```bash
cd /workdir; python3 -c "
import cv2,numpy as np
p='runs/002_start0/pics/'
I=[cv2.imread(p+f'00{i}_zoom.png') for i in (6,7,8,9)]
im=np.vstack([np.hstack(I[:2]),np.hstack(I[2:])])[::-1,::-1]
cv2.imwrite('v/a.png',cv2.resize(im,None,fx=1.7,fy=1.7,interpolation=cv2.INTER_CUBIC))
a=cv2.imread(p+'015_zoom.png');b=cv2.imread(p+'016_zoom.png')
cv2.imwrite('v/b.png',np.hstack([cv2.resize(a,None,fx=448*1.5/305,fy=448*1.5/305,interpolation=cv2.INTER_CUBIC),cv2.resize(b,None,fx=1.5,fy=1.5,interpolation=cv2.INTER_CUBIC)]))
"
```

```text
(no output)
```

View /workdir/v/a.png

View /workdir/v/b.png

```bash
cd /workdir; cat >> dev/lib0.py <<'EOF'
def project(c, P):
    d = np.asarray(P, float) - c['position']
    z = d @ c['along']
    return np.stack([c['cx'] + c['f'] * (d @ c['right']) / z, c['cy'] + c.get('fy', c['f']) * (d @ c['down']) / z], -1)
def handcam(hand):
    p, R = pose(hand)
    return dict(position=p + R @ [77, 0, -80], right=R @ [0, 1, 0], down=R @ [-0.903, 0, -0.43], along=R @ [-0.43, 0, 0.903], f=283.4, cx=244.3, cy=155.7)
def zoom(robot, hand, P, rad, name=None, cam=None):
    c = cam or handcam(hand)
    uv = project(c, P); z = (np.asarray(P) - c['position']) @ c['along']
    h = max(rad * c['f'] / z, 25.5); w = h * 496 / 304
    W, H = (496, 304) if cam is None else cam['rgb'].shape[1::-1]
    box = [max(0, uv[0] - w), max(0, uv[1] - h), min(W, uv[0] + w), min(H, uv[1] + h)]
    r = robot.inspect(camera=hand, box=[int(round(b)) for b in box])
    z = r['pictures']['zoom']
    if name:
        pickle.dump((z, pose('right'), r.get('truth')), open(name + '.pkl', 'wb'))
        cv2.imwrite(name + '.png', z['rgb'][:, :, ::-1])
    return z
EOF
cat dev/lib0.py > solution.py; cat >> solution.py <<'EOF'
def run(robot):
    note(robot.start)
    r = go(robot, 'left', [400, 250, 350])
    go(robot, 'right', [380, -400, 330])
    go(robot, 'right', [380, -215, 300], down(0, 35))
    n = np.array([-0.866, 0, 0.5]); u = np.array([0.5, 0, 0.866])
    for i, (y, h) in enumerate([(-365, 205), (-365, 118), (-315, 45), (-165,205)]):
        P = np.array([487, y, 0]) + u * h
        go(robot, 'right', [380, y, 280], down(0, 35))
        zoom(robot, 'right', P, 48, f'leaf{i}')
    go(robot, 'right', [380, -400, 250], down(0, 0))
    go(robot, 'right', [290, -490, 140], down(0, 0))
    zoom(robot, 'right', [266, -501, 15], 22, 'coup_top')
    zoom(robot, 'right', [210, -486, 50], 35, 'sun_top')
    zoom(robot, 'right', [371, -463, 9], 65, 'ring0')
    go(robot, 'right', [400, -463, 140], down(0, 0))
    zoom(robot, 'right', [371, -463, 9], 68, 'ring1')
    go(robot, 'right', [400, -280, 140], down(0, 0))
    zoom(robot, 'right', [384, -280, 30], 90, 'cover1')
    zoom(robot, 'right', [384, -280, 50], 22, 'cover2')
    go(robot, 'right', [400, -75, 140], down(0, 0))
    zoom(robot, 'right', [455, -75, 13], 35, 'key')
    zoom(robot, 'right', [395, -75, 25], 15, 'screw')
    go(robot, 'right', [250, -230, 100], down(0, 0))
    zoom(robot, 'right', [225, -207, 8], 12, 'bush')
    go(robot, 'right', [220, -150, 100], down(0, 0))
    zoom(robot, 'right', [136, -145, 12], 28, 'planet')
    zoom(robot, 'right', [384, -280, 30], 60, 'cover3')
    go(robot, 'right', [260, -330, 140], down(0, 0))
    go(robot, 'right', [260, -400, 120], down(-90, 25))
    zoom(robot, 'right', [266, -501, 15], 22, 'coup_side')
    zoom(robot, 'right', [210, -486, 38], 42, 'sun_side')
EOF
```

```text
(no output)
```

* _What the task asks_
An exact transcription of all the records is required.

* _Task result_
```bash
cd /workdir; python3 -c "
import cv2,numpy as np
p='runs/002_start0/pics/'
I=[cv2.imread(p+f'00{i}_zoom.png') for i in (6,7,8,9)]
im=np.vstack([np.hstack(I[:2]),np.hstack(I[2:])])[::-1,::-1]
cv2.imwrite('v/a.png',cv2.resize(im,None,fx=1.7,fy=1.7,interpolation=cv2.INTER_CUBIC))
a=cv2.imread(p+'015_zoom.png');b=cv2.imread(p+'016_zoom.png')
cv2.imwrite('v/b.png',np.hstack([cv2.resize(a,None,fx=448*1.5/305,fy=448*1.5/305,interpolation=cv2.INTER_CUBIC),cv2.resize(b,None,fx=1.5,fy=1.5,interpolation=cv2.INTER_CUBIC)]))
"
```

```text
(no output)
```

View /workdir/v/a.png

View /workdir/v/b.png

```bash
cd /workdir; cat >> dev/lib0.py <<'EOF'
def project(c, P):
    d = np.asarray(P, float) - c['position']
    z = d @ c['along']
    return np.stack([c['cx'] + c['f'] * (d @ c['right']) / z, c['cy'] + c.get('fy', c['f']) * (d @ c['down']) / z], -1)
def handcam(hand):
    p, R = pose(hand)
    return dict(position=p + R @ [77, 0, -80], right=R @ [0, 1, 0], down=R @ [-0.903, 0, -0.43], along=R @ [-0.43, 0, 0.903], f=283.4, cx=244.3, cy=155.7)
def zoom(robot, hand, P, rad, name=None, cam=None):
    c = cam or handcam(hand)
    uv = project(c, P); z = (np.asarray(P) - c['position']) @ c['along']
    h = max(rad * c['f'] / z, 25.5); w = h * 496 / 304
    W, H = (496, 304) if cam is None else cam['rgb'].shape[1::-1]
    box = [max(0, uv[0] - w), max(0, uv[1] - h), min(W, uv[0] + w), min(H, uv[1] + h)]
    r = robot.inspect(camera=hand, box=[int(round(b)) for b in box])
    z = r['pictures']['zoom']
    if name:
        pickle.dump((z, pose('right'), r.get('truth')), open(name + '.pkl', 'wb'))
        cv2.imwrite(name + '.png', z['rgb'][:, :, ::-1])
    return z
EOF
cat dev/lib0.py > solution.py; cat >> solution.py <<'EOF'
def run(robot):
    note(robot.start)
    r = go(robot, 'left', [400, 250, 350])
    go(robot, 'right', [380, -400, 330])
    go(robot, 'right', [380, -215, 300], down(0, 35))
    n = np.array([-0.866, 0, 0.5]); u = np.array([0.5, 0, 0.866])
    for i, (y, h) in enumerate([(-365, 205), (-365, 118), (-315, 45), (-165,205)]):
        P = np.array([487, y, 0]) + u * h
        go(robot, 'right', [380, y, 280], down(0, 35))
        zoom(robot, 'right', P, 48, f'leaf{i}')
    go(robot, 'right', [380, -400, 250], down(0, 0))
    go(robot, 'right', [290, -490, 140], down(0, 0))
    zoom(robot, 'right', [266, -501, 15], 22, 'coup_top')
    zoom(robot, 'right', [210, -486, 50], 35, 'sun_top')
    zoom(robot, 'right', [371, -463, 9], 65, 'ring0')
    go(robot, 'right', [400, -463, 140], down(0, 0))
    zoom(robot, 'right', [371, -463, 9], 68, 'ring1')
    go(robot, 'right', [400, -280, 140], down(0, 0))
    zoom(robot, 'right', [384, -280, 30], 90, 'cover1')
    zoom(robot, 'right', [384, -280, 50], 22, 'cover2')
    go(robot, 'right', [400, -75, 140], down(0, 0))
    zoom(robot, 'right', [455, -75, 13], 35, 'key')
    zoom(robot, 'right', [395, -75, 25], 15, 'screw')
    go(robot, 'right', [250, -230, 100], down(0, 0))
    zoom(robot, 'right', [225, -207, 8], 12, 'bush')
    go(robot, 'right', [220, -150, 100], down(0, 0))
    zoom(robot, 'right', [136, -145, 12], 28, 'planet')
    zoom(robot, 'right', [384, -280, 30], 60, 'cover3')
    go(robot, 'right', [260, -330, 140], down(0, 0))
    go(robot, 'right', [260, -400, 120], down(-90, 25))
    zoom(robot, 'right', [266, -501, 15], 22, 'coup_side')
    zoom(robot, 'right', [210, -486, 38], 42, 'sun_side')
EOF
```

```text
(no output)
```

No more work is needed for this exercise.